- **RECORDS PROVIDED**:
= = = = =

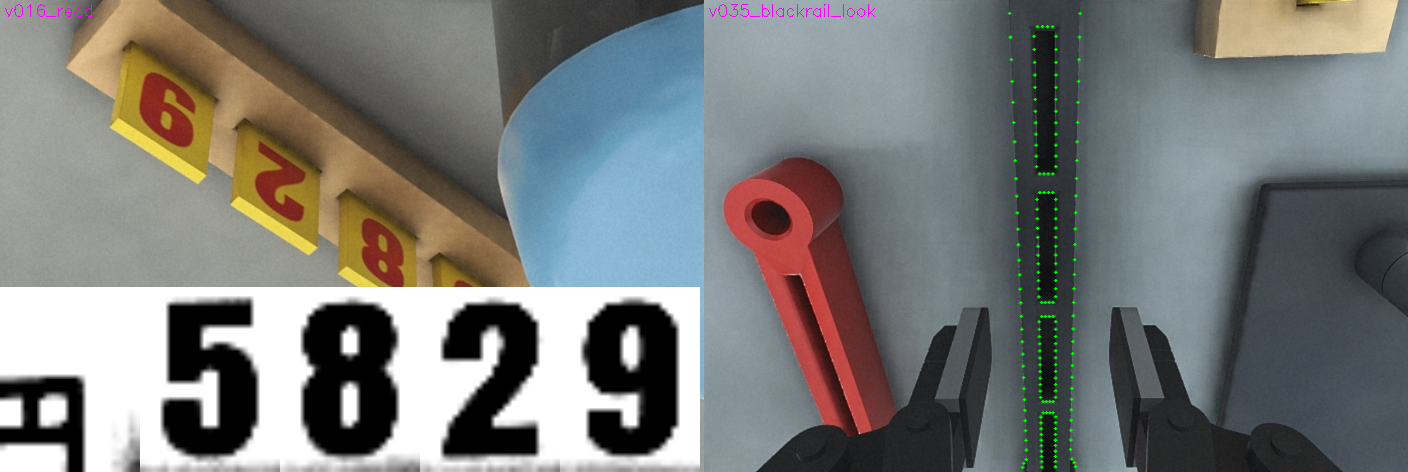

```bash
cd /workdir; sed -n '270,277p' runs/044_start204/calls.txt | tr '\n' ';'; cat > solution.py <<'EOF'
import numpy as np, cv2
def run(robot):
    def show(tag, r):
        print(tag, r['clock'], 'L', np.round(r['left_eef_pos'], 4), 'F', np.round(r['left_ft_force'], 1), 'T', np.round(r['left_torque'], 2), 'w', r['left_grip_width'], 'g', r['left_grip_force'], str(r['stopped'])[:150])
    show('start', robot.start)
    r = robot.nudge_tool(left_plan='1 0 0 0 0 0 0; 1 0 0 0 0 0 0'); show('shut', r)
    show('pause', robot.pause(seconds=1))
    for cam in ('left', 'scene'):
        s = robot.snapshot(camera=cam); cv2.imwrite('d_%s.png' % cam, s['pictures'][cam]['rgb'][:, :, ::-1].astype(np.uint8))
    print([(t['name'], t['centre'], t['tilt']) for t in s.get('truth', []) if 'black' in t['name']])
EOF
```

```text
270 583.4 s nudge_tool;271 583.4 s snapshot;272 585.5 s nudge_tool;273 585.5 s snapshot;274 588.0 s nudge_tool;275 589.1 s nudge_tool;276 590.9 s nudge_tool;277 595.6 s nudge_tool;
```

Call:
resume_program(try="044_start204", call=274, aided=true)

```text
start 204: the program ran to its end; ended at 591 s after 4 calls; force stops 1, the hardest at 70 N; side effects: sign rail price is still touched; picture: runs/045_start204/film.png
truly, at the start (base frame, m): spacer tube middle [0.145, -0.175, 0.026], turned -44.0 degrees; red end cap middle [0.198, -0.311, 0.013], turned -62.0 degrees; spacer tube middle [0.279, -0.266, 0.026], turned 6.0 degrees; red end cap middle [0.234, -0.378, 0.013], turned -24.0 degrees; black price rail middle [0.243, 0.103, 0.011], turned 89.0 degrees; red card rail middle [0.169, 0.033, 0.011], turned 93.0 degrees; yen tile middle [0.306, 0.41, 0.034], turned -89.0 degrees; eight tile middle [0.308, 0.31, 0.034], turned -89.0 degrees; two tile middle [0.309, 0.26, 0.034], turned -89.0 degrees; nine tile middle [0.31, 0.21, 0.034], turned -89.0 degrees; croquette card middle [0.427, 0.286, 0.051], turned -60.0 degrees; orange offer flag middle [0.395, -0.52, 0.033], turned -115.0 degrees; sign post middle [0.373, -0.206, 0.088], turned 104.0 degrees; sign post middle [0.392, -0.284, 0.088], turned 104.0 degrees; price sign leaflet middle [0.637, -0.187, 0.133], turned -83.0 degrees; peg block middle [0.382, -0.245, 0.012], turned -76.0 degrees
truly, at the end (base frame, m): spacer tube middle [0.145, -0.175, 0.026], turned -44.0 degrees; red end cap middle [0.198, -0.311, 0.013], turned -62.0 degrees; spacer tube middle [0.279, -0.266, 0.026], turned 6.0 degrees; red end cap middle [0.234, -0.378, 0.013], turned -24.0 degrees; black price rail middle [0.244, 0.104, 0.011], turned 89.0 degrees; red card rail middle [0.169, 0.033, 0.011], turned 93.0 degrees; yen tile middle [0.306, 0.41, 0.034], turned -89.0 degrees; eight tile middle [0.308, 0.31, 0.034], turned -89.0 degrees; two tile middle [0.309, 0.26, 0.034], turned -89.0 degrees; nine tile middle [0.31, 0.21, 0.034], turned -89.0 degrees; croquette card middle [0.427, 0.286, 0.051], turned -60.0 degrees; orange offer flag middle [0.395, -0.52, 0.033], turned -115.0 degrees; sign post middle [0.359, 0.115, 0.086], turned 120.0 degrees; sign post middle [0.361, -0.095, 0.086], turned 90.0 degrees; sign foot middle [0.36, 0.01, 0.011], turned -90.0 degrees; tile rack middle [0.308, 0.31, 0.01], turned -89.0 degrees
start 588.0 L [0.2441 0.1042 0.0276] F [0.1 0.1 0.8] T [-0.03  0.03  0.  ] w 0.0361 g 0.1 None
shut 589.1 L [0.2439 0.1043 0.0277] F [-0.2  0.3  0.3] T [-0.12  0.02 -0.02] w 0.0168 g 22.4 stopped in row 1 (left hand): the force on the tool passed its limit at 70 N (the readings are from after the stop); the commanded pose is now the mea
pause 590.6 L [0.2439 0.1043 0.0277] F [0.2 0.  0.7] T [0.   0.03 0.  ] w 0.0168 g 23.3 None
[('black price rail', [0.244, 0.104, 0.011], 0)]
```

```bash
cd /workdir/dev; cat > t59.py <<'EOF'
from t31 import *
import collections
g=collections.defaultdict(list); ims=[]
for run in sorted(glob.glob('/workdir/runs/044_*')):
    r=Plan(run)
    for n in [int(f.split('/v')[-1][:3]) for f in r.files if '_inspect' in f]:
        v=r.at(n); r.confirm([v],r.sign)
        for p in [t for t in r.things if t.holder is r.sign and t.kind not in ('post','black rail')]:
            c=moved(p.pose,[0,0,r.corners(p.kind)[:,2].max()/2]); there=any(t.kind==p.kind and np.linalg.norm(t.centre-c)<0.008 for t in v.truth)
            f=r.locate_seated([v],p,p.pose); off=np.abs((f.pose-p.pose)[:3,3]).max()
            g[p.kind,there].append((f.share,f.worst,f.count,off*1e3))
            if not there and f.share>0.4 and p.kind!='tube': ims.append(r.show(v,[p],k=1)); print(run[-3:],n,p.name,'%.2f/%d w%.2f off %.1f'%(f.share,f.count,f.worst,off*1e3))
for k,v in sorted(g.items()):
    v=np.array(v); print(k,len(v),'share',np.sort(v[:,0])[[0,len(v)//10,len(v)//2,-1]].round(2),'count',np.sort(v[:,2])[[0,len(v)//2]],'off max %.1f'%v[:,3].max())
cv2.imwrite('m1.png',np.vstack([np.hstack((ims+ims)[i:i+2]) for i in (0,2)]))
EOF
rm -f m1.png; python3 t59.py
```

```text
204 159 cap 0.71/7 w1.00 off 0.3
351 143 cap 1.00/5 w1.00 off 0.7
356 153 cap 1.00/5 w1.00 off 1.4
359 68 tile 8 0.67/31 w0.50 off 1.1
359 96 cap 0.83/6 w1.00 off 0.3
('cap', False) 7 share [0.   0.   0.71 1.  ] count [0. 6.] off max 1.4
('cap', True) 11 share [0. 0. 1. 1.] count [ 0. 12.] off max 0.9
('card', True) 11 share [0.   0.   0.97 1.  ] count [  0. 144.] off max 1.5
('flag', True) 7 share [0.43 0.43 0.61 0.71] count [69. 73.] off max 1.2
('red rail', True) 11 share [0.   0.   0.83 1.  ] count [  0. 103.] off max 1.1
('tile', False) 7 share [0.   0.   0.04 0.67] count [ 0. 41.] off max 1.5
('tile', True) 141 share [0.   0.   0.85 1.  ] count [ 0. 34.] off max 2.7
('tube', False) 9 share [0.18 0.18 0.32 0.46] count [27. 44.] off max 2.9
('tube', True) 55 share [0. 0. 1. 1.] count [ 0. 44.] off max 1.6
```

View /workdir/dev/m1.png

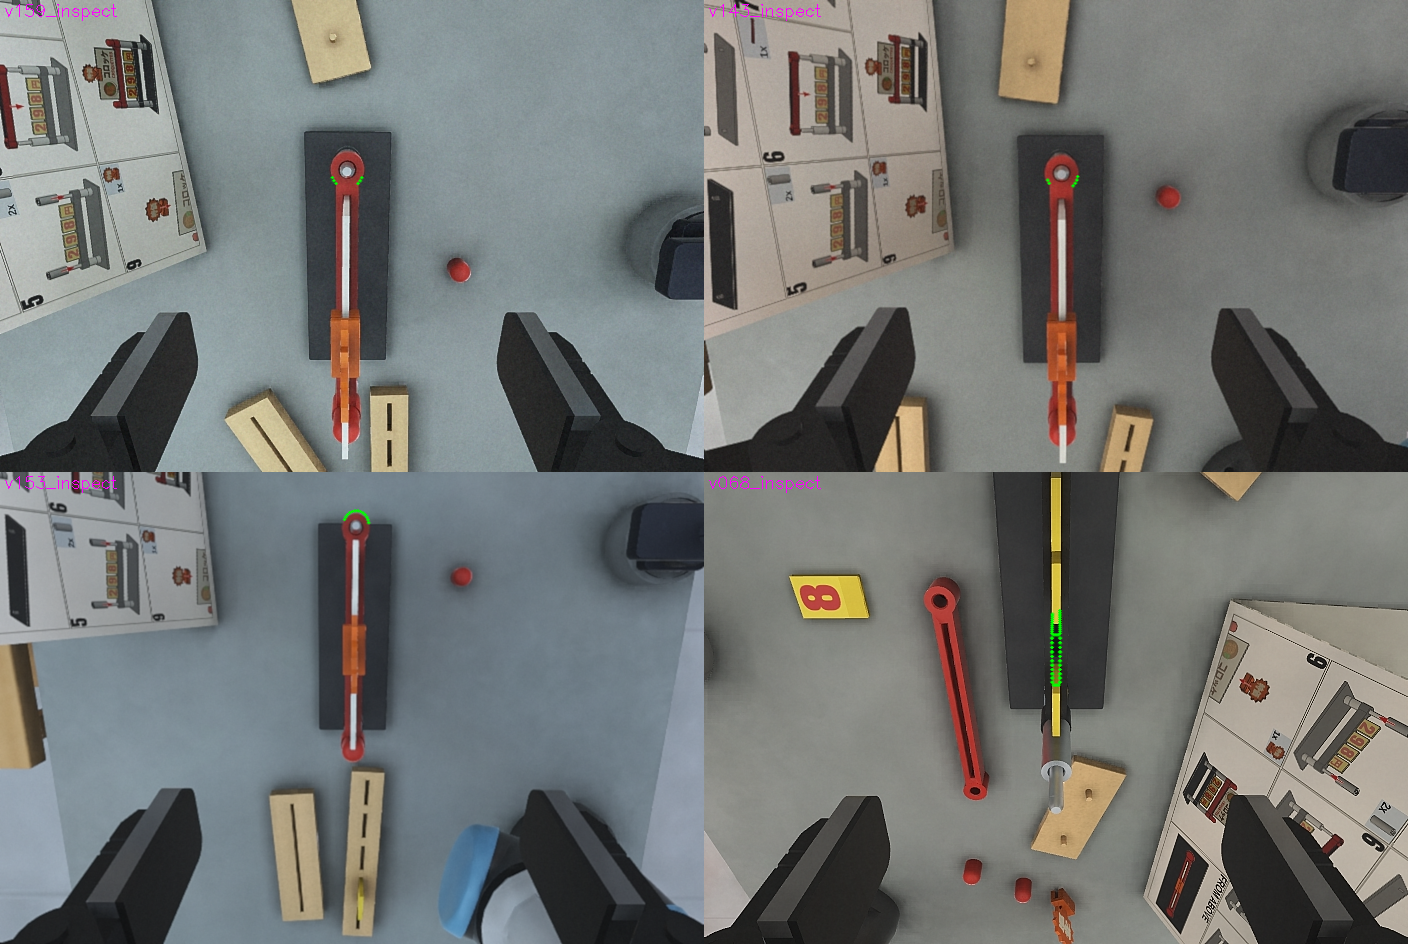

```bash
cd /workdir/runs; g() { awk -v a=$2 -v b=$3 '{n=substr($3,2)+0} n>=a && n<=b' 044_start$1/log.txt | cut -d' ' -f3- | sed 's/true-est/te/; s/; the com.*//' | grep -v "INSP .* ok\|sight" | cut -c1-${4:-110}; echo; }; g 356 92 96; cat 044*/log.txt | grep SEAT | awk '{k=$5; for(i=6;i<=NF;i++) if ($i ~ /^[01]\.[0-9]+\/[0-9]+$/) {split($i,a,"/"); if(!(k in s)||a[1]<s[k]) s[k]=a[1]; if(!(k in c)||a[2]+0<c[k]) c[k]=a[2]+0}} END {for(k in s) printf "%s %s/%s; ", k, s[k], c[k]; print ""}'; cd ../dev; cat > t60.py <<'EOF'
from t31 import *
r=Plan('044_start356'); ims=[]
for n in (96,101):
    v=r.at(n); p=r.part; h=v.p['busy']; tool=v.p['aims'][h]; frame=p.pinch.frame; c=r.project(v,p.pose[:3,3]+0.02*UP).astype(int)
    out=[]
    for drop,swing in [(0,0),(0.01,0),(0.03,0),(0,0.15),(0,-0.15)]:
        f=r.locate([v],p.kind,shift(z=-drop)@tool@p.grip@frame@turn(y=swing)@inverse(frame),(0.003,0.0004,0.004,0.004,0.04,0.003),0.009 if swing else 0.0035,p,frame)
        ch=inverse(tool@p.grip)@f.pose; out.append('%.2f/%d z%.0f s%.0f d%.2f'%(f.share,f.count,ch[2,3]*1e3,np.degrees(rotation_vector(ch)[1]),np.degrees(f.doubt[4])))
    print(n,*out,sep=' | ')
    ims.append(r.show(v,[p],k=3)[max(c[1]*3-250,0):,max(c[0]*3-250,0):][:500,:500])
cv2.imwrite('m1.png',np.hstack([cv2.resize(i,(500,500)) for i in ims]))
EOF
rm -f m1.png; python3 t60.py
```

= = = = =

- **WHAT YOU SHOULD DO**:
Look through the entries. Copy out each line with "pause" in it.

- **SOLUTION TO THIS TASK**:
    show('pause', robot.pause(seconds=1))
pause 590.6 L [0.2439 0.1043 0.0277] F [0.2 0.  0.7] T [0.   0.03 0.  ] w 0.0168 g 23.3 None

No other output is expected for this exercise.